Seals were the only native mammal that were ashore before the arrival of Maori with dogs from far Polynesia.
Natural born killers
Don’t even start New Zealanders on the legacy of European settlers who brought opossums, wallabies (a sort of short kangaroo), stoats, cats and all manner of murderous mammals. We want to kill them all before they kill our beloved birds.
And kill our birds they have. With no natural predators, many New Zealand birds evolved as slow-moving, avuncular and often ground-dwelling avians that were easy quarry, leading to epic extinctions and near-extinctions, jeopardizing even the national kiwi bird.
So, the Covid-19 green budget is investing directly in getting to grips with those rotters and other introduced species despoiling what foreigners often wrongly see as a pristine landscape which in fact is gashed, eroded and stripped for farming across vast swathes, leaving islands of gorgeous native forest which resonates with bird call.
In the budget there’s:
NZ$433 million (US$277 million) to fund 4,000 jobs over five years to restore rivers and estuaries
NZ$200 million ($128 million) in a “Jobs for Nature” fund to improve access to and the quality of recreational facilities on public conservation land
NZ$147.5 million ($94 million) for pest control and eradication, under the “Predator Free New Zealand” concept which is an ambition to rid the country of introduced predators by 2050.
NZ$100 million ($64 million) to get rid of introduced pine trees which spread from commercial forests by wind into private land and tracts of native species New Zealanders call “bush”.
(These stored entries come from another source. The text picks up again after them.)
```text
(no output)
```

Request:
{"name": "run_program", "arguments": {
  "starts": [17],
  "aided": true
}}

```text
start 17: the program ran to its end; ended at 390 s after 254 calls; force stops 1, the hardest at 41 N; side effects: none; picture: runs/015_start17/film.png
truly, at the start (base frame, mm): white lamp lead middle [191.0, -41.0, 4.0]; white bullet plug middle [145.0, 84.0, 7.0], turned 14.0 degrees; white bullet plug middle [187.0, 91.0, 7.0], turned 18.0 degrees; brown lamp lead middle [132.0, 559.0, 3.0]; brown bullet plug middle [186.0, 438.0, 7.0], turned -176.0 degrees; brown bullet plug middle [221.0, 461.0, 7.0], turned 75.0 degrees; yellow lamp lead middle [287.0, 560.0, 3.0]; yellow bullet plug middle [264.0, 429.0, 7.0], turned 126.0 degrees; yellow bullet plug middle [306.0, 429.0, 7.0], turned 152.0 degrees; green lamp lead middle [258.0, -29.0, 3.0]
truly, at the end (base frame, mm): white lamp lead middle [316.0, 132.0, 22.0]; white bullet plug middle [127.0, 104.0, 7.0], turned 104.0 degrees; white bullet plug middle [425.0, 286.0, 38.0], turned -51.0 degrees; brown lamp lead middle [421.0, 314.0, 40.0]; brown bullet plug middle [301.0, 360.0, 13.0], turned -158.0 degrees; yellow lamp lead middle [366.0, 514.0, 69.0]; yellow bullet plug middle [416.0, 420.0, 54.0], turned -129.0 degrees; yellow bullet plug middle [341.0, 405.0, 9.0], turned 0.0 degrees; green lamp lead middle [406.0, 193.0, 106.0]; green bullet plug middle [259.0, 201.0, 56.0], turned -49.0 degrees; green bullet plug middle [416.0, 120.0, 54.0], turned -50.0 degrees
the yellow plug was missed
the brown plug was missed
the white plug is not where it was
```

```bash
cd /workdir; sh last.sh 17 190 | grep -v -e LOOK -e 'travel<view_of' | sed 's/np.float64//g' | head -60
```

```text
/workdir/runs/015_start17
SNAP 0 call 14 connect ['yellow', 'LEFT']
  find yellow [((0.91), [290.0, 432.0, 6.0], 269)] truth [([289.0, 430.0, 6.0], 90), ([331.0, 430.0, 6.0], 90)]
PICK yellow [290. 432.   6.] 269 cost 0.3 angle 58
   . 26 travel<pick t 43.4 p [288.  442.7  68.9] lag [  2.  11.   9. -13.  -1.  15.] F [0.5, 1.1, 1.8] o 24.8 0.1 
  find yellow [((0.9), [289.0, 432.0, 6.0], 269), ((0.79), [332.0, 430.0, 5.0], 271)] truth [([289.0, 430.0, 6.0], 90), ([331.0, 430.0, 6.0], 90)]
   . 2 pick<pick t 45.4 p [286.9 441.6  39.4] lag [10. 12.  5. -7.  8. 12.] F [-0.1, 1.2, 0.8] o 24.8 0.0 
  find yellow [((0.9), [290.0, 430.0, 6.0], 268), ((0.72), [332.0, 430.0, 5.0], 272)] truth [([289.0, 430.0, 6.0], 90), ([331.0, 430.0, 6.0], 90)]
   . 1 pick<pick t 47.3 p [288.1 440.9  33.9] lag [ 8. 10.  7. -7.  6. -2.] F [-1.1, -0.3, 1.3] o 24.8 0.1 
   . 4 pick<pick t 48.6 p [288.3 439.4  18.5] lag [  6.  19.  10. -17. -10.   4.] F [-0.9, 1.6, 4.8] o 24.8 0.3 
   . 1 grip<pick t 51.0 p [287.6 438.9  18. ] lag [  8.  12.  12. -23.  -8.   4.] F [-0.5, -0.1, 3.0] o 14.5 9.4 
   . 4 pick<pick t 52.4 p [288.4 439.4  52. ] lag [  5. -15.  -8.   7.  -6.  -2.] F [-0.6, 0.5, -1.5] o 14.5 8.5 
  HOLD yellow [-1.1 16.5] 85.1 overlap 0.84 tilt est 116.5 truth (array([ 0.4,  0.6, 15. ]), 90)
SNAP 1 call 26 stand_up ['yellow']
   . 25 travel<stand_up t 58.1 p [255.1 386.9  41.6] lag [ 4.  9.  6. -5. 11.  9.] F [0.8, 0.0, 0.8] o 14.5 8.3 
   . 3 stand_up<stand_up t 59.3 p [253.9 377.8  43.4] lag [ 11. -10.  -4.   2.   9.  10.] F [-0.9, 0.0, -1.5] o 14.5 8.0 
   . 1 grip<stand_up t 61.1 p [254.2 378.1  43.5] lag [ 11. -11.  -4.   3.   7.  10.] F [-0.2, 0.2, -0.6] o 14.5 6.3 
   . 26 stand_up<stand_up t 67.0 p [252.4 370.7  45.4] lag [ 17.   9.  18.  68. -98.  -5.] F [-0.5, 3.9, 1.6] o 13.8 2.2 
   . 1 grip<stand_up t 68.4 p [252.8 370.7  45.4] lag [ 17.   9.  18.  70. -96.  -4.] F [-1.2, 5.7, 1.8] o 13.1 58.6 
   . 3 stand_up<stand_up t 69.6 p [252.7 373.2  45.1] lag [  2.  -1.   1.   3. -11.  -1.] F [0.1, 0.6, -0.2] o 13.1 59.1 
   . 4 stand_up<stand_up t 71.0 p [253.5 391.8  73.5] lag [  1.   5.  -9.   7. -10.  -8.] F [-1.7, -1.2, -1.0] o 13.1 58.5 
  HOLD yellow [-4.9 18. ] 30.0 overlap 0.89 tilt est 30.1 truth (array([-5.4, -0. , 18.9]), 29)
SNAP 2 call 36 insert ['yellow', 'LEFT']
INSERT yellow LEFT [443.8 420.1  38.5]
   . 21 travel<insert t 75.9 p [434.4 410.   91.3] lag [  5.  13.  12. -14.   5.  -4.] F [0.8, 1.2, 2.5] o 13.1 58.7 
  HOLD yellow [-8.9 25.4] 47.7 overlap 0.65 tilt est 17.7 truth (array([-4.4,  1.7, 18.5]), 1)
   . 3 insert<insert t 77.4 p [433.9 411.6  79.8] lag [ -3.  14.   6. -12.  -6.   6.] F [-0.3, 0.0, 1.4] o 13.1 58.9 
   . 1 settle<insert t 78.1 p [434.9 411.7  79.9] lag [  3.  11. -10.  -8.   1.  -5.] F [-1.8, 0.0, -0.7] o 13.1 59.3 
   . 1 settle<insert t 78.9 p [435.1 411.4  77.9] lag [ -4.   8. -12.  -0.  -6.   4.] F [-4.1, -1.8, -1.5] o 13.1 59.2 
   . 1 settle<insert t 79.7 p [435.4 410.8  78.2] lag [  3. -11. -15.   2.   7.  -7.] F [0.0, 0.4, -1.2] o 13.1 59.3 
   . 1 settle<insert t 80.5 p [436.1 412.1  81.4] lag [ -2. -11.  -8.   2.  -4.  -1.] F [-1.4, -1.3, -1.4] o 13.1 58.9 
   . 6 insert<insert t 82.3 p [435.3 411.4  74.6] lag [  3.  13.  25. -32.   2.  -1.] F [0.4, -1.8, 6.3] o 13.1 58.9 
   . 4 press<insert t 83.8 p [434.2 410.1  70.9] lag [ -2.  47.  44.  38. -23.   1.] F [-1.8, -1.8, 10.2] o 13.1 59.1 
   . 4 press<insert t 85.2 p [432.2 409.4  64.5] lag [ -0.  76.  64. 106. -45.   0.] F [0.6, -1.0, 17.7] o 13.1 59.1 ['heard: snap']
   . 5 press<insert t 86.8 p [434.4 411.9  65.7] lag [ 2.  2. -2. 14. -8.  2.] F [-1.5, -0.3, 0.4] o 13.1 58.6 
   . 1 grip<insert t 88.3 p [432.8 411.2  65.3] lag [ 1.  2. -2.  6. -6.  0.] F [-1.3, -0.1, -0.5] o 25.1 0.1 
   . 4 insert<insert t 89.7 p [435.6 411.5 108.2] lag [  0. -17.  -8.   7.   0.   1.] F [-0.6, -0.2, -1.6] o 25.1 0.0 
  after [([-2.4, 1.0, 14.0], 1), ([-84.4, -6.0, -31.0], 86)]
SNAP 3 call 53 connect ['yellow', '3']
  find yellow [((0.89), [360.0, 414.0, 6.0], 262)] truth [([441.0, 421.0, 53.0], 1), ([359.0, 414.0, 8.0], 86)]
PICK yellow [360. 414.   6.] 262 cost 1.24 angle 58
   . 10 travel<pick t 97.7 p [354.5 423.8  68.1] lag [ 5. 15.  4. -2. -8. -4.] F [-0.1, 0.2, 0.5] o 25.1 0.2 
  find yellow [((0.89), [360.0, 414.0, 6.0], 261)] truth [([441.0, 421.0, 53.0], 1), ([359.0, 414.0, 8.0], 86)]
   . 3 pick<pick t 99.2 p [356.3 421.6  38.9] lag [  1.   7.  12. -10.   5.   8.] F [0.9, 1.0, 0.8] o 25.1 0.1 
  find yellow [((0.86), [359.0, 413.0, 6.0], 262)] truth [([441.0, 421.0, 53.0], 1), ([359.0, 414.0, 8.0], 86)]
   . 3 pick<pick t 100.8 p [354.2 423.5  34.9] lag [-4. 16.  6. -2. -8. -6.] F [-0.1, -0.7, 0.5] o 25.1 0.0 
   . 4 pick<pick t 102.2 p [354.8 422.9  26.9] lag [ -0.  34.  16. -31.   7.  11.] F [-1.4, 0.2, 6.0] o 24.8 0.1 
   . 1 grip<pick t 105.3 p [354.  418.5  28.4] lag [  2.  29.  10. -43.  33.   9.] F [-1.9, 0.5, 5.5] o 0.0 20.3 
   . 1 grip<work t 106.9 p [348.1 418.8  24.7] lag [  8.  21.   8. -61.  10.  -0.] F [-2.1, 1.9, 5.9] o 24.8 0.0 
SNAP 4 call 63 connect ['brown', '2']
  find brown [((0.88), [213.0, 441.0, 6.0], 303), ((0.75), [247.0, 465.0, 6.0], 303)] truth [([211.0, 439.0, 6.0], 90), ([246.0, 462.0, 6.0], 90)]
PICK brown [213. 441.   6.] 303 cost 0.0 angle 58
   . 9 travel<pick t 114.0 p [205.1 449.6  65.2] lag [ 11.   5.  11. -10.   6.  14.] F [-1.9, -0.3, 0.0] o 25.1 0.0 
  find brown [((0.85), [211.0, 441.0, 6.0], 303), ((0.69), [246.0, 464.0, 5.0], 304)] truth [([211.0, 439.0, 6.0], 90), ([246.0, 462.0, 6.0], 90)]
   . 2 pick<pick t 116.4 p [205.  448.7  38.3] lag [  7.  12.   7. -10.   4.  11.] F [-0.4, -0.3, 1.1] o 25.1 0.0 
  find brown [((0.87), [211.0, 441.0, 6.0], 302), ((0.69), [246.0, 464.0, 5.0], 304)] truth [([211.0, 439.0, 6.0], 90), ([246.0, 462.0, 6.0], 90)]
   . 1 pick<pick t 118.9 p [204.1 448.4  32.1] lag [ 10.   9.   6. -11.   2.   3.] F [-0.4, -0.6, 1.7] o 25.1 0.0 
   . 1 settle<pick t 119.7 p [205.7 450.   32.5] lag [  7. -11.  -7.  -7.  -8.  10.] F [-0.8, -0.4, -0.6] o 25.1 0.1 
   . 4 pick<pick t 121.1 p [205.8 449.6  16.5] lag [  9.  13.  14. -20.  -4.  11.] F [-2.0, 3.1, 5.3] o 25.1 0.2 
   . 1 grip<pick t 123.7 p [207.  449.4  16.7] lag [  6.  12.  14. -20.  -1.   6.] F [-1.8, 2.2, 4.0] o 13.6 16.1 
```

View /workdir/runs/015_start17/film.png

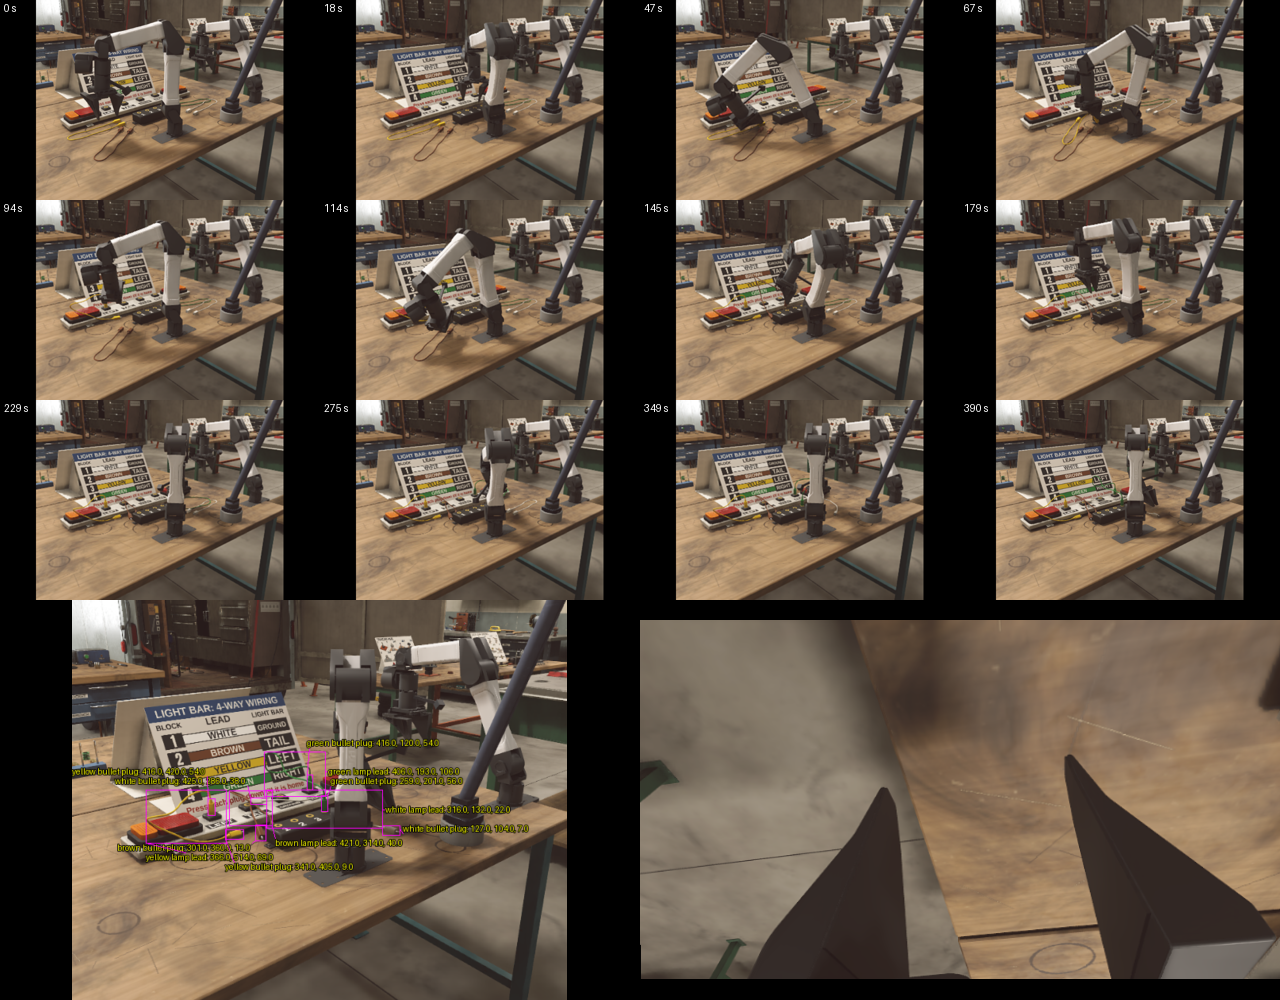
NZ$27.5 million ($17.6 million) to get rid of growing populations of adorable-but-deadly-to-native-bush wallaby populations. (A colonial-era governor, Sir George Grey, introduced them to his private island north of Auckland when he wasn’t launching war against Maori.)
Hard yards on carbon
All this may seem relatively small next to the Ardern government’s world-leading commitment to net Zero Carbon by 2050 — a hard call in a country dependent on livestock for much of its farm output and whose people (like those Aucklanders) are in love with their cars, particularly SUVs and pickup trucks. (Sound familiar?)
However, New Zealanders are deadly serious about bringing death to opossums, stoats, wallabies. The country is a world leader in dealing death to unwanted mammals. Helicopters drop vast quantities of poisoned carrots and other bait and trails are lined with traps. So successful has the country become at eliminating vermin from some of its outlying islands that it has become a significant export industry in eradication expertise.
There’s money in them thar varmints.